Second, Christ our Surety agreed to bring all his elect safe to glory (John 10:16-18). This is the Father’s will which he came to perform (John 6:39-40). Yes, the Lord Jesus Christ became responsible to bring God’s Benjamins safely home. “If I bring them not to thee, and set them before thee,” he said, “then let me bear the blame forever.” It is because of his suretyship engagements for his elect that the Son of God says, “Them also I must bring.” What our Surety has sworn to do he must do (Heb. 2:13).
He reconciled us to God by his sin-atoning death. He entered into heaven as our Covenant-Head, and claimed our eternal inheritance in our name as our Surety. He will, in the last day, present all of his elect faultless before the throne of his Father’s glory with exceeding, great joy (Eph. 5; Jude 1; Heb. 2:13). In that day, He will appear without sin; and we (all for whom he is Surety) shall appear with him without sin. God the Father will say to Christ our Surety and to all his people, “Well done!”
Child of God, the suretyship engagements of Christ ought to cause your heart to leap with joy. The whole of our acceptance with God is in Christ, our Surety. Our relationship with the eternal God does, in great measure, determine what we do; but what we do does not, in any measure whatsoever, determine our relationship or acceptance with the eternal God, our heavenly Father.
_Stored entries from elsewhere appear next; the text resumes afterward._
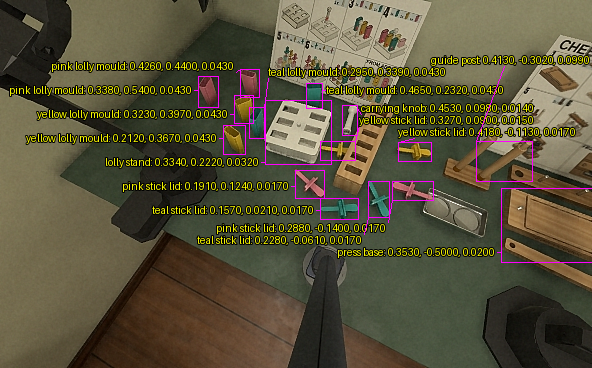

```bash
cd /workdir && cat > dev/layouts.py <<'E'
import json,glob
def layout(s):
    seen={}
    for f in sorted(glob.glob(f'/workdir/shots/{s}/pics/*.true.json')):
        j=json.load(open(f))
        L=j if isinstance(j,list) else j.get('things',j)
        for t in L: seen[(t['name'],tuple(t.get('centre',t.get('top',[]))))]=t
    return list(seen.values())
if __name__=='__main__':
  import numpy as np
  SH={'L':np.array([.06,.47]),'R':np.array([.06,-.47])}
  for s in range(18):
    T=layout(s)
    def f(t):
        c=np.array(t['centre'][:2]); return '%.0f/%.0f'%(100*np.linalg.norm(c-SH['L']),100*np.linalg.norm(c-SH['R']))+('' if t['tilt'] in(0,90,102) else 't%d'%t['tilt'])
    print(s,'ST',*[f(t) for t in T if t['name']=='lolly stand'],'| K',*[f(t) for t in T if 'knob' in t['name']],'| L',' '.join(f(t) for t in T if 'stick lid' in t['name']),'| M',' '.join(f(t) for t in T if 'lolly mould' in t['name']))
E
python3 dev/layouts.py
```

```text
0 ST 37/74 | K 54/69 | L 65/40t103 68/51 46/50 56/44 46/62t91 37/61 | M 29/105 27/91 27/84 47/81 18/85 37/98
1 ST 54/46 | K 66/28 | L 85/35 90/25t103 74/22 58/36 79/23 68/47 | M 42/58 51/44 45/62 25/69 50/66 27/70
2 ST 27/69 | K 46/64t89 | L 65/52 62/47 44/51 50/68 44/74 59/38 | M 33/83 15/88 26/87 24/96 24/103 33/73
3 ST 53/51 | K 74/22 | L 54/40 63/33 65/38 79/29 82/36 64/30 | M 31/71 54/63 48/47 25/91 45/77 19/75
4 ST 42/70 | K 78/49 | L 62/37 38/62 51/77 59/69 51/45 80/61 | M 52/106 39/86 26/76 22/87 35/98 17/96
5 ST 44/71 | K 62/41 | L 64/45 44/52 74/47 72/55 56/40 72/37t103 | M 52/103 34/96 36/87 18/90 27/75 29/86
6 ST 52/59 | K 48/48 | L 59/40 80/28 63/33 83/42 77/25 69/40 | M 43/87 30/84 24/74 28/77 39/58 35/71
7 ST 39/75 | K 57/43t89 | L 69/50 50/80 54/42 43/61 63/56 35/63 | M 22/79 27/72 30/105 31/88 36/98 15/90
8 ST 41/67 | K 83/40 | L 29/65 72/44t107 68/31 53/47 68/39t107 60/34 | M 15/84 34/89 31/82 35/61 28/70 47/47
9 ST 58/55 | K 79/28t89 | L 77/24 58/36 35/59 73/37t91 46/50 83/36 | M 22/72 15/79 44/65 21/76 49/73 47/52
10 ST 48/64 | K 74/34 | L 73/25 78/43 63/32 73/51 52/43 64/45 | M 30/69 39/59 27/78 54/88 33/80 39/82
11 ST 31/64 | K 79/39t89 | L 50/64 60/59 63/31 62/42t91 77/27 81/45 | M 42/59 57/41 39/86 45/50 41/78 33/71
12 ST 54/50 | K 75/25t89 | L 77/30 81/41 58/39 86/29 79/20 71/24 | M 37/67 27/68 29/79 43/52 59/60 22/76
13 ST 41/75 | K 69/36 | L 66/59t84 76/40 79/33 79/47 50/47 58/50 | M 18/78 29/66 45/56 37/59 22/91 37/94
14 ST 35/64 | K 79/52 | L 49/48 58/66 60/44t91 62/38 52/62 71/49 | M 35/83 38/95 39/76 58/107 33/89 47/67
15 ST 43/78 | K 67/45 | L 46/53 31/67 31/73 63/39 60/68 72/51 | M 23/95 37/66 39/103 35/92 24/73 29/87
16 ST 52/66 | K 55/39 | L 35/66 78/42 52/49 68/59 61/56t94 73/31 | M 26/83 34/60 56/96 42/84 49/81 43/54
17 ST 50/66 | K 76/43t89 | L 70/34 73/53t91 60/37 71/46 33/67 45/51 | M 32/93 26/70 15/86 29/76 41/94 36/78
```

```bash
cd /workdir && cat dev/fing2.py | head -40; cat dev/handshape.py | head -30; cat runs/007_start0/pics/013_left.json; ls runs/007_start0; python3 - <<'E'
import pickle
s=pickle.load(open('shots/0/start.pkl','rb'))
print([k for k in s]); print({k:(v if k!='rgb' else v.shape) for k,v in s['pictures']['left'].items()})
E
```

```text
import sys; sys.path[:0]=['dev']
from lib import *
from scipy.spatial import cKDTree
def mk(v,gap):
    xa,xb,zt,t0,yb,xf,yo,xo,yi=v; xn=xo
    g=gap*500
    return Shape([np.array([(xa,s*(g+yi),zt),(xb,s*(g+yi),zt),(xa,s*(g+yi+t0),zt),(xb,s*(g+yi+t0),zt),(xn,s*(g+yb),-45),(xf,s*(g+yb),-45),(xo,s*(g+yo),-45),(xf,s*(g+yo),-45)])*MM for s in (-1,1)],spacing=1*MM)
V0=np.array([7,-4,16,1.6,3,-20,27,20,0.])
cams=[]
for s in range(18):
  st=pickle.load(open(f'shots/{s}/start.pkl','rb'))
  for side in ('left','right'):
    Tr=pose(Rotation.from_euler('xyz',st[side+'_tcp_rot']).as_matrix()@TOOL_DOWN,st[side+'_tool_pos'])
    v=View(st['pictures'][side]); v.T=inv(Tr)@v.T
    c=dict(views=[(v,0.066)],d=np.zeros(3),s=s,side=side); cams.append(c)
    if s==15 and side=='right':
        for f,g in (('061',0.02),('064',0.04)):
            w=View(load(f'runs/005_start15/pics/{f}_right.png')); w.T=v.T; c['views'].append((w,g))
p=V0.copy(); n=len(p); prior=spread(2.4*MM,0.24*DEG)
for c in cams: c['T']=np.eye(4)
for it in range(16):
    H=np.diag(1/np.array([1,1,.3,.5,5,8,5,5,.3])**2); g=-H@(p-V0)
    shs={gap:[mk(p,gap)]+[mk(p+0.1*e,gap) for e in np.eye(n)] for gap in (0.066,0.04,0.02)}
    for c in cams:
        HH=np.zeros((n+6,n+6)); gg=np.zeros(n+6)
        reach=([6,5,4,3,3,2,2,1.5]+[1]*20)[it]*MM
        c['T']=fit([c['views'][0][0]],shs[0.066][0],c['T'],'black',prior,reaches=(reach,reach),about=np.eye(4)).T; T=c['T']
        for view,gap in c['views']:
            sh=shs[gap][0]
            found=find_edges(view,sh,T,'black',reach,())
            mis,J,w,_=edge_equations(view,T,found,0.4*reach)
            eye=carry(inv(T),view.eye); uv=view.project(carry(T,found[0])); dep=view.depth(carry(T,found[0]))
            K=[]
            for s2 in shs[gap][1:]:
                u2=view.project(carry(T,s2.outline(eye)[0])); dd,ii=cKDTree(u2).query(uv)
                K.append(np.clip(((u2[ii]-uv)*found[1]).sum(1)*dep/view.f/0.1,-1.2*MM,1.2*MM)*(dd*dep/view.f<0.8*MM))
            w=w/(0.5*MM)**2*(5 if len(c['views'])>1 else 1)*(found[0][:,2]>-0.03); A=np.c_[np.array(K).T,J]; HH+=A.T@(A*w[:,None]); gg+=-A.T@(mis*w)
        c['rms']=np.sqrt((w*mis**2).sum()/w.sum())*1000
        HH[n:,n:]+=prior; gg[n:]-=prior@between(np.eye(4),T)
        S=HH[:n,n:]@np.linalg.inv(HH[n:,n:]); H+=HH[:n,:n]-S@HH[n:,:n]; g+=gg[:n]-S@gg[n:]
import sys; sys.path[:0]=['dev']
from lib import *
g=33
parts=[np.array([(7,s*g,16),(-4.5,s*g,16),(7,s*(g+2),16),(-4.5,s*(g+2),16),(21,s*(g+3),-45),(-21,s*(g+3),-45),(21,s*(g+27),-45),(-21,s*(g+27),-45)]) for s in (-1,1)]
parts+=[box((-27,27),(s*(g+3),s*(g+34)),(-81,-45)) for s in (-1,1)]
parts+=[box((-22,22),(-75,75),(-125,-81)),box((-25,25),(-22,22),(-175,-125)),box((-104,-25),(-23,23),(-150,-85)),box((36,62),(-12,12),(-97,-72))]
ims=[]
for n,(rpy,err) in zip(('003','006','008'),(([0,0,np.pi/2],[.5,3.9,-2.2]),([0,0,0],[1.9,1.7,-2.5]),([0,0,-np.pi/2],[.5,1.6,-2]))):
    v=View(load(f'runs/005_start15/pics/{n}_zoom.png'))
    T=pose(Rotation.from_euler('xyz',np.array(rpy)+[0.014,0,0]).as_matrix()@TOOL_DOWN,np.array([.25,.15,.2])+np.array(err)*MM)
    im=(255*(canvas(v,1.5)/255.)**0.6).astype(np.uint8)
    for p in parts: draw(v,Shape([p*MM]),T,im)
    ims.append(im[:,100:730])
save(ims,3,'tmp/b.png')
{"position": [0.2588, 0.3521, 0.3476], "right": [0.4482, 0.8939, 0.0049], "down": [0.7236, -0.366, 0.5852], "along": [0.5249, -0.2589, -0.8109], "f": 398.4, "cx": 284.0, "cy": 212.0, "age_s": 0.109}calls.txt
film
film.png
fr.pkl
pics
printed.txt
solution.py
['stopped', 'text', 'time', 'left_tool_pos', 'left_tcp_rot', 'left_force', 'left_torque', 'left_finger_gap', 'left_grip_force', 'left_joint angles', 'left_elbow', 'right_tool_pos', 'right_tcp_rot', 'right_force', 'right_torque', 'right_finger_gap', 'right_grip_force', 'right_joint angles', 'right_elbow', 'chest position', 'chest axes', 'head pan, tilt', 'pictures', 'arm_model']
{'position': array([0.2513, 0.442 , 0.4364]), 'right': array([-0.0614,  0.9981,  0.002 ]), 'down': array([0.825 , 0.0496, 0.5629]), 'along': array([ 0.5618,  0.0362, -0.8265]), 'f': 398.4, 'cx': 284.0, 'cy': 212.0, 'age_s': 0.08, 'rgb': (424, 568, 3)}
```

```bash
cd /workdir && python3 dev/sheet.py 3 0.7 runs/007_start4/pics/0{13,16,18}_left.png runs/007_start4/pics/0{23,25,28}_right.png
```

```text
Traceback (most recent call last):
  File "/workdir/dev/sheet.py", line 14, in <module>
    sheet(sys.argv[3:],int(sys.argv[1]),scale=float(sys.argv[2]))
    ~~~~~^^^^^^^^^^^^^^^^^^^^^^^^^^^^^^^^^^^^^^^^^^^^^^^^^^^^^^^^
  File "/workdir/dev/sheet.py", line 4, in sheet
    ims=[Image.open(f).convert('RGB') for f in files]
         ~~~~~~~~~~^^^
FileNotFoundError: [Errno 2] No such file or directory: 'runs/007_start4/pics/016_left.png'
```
The whole of our assurance is Christ, our Surety.
With His spotless garments on, I am as holy as God’s own Son!
The whole of our security is Christ, our Surety. -- His covenant engagements, -- His redemptive work, finished at Calvary, -- His gospel promise (“They shall never perish!”), -- and his glory as our Surety and Mediator upon the throne of universal monarchy, -- These are the things, the only things, which give believing hearts peace before God.